The possibility seemed almost too good to be true. Several days of only having to take care of ourselves? Six days of watching baseball for Bob? And three for me? Does life get any better? One thing about not having the freedom to just get up and go is that when you do get a chance to get away you are a billion times more excited and a billion times more thankful.

I came home Tuesday night from training and flew out again Wednesday on what was supposed to be a two day trip. Due to some freakish weather in Orlando I ended up getting stuck there. I had literally hundreds of things I needed to accomplish on Friday before we could leave and now I had only hours to do it all.

When I got home I couldn't decide what to do first...I'd start packing, then realize I better make sure I had everything ready for Brett, that I should probably clean my bathroom, that I better make sure Brett has all his medicine, make sure he has enough food and diapers...and on and on. I would start one thing, get distracted, think of something else, run upstairs and forget what I ran up there for. I was beginning to think I might be losing my mind.

During this agitated racing around I realized I'd hardly paid any attention to my sweet, cooperative Brett laying there contentedly on the floor (like he always does). I knelt down beside him, talking to him and kissing his cheeks and neck. Normally he isn't very patient with all the kissing and stroking I arbitrarily inflict on him...and who could blame him? I get claustrophobic just thinking about someone hovering over me and kissing me like that. Most of the time he none to gently pushes my face away. That day he put up with me, even gently trailing his skinny little fingers along my cheeks--his only way of "seeing" me.

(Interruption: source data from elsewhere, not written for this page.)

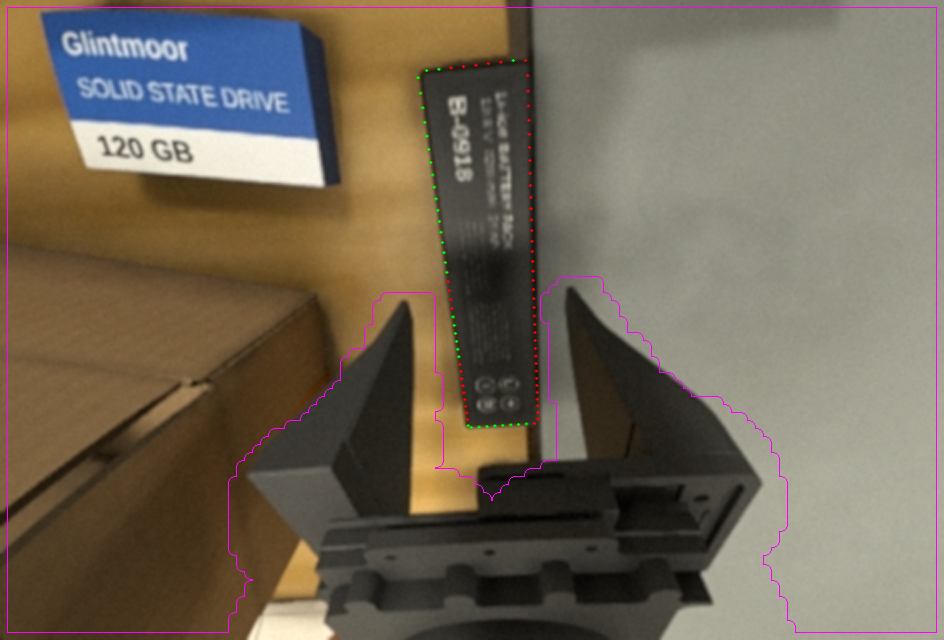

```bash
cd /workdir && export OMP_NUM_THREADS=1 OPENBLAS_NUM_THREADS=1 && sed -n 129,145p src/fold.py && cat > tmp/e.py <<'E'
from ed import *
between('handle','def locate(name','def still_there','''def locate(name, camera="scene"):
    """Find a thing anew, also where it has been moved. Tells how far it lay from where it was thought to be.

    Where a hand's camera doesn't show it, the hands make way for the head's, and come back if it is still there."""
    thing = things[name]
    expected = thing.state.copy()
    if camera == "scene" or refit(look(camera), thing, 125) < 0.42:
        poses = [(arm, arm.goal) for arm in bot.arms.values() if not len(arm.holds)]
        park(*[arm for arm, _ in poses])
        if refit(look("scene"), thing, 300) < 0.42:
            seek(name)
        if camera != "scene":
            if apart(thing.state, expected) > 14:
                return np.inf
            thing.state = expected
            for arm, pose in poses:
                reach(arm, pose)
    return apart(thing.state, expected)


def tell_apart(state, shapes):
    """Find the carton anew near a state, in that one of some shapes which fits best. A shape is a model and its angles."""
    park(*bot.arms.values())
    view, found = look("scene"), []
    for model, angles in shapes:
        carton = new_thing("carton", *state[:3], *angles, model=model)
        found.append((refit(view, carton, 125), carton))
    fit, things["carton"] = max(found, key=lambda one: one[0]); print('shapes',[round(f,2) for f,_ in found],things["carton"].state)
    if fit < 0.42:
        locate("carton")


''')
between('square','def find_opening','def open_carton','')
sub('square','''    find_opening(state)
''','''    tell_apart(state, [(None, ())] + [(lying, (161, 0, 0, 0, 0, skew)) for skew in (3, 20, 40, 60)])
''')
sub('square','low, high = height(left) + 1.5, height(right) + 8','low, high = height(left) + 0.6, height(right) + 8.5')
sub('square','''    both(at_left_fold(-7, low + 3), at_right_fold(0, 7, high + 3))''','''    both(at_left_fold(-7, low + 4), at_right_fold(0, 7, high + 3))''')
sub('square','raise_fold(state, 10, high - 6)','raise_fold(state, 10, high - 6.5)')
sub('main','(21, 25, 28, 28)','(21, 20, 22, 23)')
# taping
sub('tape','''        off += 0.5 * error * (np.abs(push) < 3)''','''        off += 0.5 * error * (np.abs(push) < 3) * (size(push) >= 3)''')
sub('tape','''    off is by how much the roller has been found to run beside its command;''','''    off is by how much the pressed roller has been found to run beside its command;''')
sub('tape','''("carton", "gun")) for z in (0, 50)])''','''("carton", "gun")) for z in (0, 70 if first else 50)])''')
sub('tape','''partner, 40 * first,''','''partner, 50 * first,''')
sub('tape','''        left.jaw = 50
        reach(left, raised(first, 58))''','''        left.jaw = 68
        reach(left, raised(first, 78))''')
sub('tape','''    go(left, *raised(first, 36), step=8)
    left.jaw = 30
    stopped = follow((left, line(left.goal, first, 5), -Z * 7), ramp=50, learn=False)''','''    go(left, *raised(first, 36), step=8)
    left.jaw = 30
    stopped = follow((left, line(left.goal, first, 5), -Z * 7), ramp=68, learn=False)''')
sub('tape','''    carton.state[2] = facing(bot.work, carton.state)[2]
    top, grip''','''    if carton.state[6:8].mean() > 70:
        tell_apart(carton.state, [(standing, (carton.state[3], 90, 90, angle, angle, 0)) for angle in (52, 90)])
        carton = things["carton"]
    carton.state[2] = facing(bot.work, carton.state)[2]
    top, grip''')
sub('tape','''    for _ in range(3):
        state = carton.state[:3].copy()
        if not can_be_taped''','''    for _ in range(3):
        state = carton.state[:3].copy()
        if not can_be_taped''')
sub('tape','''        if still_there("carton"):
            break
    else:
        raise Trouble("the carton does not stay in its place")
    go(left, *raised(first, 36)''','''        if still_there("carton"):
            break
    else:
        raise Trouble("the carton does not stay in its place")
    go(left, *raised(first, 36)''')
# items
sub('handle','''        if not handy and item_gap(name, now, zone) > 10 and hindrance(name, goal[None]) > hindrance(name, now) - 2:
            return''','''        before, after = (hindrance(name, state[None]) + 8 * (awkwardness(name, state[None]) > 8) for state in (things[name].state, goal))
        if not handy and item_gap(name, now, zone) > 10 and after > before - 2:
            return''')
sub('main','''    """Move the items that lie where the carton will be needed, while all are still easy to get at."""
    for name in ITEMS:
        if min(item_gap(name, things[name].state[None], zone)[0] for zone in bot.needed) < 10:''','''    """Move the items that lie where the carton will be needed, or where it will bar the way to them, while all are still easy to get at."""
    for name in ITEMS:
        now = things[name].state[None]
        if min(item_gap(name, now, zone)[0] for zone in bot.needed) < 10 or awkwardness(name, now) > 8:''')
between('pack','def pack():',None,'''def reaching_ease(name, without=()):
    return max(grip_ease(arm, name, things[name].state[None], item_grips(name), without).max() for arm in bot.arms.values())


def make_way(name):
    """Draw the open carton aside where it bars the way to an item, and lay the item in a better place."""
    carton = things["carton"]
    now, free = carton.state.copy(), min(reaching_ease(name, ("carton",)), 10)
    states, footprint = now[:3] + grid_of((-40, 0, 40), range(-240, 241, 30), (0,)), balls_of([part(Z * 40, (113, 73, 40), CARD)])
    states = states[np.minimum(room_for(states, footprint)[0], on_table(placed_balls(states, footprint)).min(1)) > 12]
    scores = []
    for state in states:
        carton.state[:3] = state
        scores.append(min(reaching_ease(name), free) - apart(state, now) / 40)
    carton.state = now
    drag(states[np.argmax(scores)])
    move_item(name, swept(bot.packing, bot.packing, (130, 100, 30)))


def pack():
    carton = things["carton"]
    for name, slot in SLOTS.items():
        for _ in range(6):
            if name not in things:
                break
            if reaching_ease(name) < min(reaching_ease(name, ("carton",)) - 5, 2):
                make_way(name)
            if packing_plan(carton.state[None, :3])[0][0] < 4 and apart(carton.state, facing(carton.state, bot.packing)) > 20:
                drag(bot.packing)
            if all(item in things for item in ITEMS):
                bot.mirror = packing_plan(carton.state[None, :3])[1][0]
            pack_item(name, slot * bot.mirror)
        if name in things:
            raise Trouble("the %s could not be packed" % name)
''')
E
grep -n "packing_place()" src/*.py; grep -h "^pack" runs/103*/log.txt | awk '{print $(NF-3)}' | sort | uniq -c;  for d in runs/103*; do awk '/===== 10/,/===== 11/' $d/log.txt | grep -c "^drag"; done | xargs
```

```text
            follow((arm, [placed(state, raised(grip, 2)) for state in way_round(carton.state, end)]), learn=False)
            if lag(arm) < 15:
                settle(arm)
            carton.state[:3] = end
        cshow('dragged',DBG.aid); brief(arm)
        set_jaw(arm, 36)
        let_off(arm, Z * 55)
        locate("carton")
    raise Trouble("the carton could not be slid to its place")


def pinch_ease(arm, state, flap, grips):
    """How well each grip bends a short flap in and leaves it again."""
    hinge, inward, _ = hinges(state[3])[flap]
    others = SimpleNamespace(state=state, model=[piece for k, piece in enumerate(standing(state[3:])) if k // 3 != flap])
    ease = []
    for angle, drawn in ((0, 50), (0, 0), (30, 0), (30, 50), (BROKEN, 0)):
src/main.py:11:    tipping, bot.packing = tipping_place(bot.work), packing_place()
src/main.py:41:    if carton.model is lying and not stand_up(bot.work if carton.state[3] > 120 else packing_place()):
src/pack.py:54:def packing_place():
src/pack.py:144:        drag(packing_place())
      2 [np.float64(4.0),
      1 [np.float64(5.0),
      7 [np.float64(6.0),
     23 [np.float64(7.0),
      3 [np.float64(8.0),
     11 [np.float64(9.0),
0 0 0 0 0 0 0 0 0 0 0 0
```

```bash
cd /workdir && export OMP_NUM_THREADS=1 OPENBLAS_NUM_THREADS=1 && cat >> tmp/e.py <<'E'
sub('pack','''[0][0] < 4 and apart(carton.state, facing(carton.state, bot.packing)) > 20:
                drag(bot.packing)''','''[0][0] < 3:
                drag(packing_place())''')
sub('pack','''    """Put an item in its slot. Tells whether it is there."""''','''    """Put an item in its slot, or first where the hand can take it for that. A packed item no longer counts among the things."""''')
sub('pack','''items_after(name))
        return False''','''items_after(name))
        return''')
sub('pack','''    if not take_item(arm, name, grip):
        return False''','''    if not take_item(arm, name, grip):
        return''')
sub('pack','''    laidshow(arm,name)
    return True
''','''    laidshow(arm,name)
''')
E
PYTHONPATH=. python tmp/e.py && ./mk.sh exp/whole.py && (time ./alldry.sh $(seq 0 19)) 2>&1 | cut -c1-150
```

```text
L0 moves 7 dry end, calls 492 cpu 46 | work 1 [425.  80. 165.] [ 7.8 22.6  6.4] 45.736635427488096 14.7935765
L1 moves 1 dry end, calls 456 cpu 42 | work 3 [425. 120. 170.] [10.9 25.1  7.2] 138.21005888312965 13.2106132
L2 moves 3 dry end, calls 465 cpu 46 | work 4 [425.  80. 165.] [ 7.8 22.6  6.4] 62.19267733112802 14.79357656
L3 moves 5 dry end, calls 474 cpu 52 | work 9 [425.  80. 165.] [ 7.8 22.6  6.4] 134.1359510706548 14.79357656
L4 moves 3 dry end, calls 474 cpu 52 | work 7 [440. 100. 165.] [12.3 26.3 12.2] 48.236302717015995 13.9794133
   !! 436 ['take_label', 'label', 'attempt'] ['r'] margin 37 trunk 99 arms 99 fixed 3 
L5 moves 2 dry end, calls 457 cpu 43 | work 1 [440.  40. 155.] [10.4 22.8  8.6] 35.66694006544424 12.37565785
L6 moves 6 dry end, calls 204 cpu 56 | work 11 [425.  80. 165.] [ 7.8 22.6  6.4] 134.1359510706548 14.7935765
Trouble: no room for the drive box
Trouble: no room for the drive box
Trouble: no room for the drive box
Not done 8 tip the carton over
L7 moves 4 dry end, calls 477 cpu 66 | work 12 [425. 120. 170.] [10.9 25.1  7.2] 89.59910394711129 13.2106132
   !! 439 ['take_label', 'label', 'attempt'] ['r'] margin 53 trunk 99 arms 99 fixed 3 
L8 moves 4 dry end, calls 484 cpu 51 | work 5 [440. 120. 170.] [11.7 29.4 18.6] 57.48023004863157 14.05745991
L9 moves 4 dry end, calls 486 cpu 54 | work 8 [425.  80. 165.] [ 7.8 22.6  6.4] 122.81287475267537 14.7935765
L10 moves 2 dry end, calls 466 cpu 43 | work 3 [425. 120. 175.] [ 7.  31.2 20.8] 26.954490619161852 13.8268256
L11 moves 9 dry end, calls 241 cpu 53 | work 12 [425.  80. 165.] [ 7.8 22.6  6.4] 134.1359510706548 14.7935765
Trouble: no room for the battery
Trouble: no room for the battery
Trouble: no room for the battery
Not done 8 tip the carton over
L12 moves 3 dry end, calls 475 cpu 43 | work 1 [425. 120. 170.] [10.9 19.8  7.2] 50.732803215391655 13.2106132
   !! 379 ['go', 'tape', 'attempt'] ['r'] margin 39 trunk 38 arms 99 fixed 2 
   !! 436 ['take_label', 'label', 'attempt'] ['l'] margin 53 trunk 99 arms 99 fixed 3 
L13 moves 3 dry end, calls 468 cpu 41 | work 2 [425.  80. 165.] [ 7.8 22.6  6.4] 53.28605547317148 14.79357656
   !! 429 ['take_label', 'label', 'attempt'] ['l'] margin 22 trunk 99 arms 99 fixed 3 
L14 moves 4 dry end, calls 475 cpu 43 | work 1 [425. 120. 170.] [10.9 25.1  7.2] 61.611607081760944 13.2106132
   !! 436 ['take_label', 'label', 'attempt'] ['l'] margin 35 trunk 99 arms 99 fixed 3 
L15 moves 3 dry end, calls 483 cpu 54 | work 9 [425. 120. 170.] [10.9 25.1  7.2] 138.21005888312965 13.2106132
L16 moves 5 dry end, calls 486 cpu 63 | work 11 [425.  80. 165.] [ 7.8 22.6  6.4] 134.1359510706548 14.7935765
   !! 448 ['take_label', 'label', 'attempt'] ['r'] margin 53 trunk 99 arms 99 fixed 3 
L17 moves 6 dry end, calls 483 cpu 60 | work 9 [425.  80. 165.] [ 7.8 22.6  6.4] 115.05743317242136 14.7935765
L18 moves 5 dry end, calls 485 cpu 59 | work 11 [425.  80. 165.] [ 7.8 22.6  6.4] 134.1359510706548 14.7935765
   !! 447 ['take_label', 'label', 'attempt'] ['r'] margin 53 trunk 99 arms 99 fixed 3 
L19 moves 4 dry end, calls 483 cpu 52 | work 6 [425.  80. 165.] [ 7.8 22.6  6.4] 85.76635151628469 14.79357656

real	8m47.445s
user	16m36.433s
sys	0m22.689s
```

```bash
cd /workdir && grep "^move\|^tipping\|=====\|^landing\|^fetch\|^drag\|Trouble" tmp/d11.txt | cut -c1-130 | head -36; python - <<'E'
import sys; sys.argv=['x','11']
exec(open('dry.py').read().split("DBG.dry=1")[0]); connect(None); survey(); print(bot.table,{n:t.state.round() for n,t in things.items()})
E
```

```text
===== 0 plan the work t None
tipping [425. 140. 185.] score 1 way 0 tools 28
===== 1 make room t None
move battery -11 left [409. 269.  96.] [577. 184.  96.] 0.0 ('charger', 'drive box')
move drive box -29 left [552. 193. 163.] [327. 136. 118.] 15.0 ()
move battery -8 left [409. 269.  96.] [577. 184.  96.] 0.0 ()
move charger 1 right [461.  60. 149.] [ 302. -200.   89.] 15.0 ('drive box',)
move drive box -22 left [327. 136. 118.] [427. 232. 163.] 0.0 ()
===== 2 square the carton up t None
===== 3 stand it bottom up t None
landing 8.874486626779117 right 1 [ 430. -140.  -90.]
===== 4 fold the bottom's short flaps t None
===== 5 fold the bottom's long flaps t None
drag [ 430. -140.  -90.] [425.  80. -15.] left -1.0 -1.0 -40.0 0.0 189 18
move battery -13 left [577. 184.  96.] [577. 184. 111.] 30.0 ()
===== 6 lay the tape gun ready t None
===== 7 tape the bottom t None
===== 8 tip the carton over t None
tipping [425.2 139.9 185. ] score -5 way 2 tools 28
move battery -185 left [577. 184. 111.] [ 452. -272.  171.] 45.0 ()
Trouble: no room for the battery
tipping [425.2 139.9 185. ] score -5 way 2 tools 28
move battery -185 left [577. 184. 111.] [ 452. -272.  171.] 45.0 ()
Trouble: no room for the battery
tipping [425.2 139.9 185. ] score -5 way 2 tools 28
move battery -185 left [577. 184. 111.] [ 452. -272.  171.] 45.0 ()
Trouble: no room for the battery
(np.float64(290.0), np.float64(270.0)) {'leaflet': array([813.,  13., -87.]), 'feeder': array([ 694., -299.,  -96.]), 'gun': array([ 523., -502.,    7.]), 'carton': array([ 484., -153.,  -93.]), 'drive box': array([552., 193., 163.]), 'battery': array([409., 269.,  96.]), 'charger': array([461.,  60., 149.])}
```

He was being so unusually responsive that I stopped and made myself enjoy the moment and was suddenly overwhelmed with gratitude. Soak this up! This is what matters. Tuck this memory away so you can bring it out later. You're going to Florida!! You have people in your life that love you enough to sacrifice their precious time so that you can get away. Slow down and be thankful!

I don't want my frantic pace keeping me from enjoying life's simple pleasures or cause me to miss out on Divine appointments--which is what I feel I had that day with Brett.

Like my daughter recently reminded me, good relationships don't just happen; they're intentional. You have to be "all there" for people. Frankly, there are times when I'd rather by anywhere but all there, when I want to retreat into myself and not see or talk to anybody.

I think Satan uses both excessive busy-ness and isolation to keep us from making a difference in this world that we're just "a-passin' through." None of us are guaranteed a tomorrow, our life is but a mist that appears for a little while and then vanishes, and anyone that knows the good things he ought to be doing and doesn't do them, sins. (James 4:14-17)

I hope in the coming months I'll be able to share that I've been successful in slowing down, that I'm enjoying God's simple pleasures and that I am recognizing (and doing) the good things I ought to be doing.

"Only one life; twill soon by past. Only what's done for Christ will last."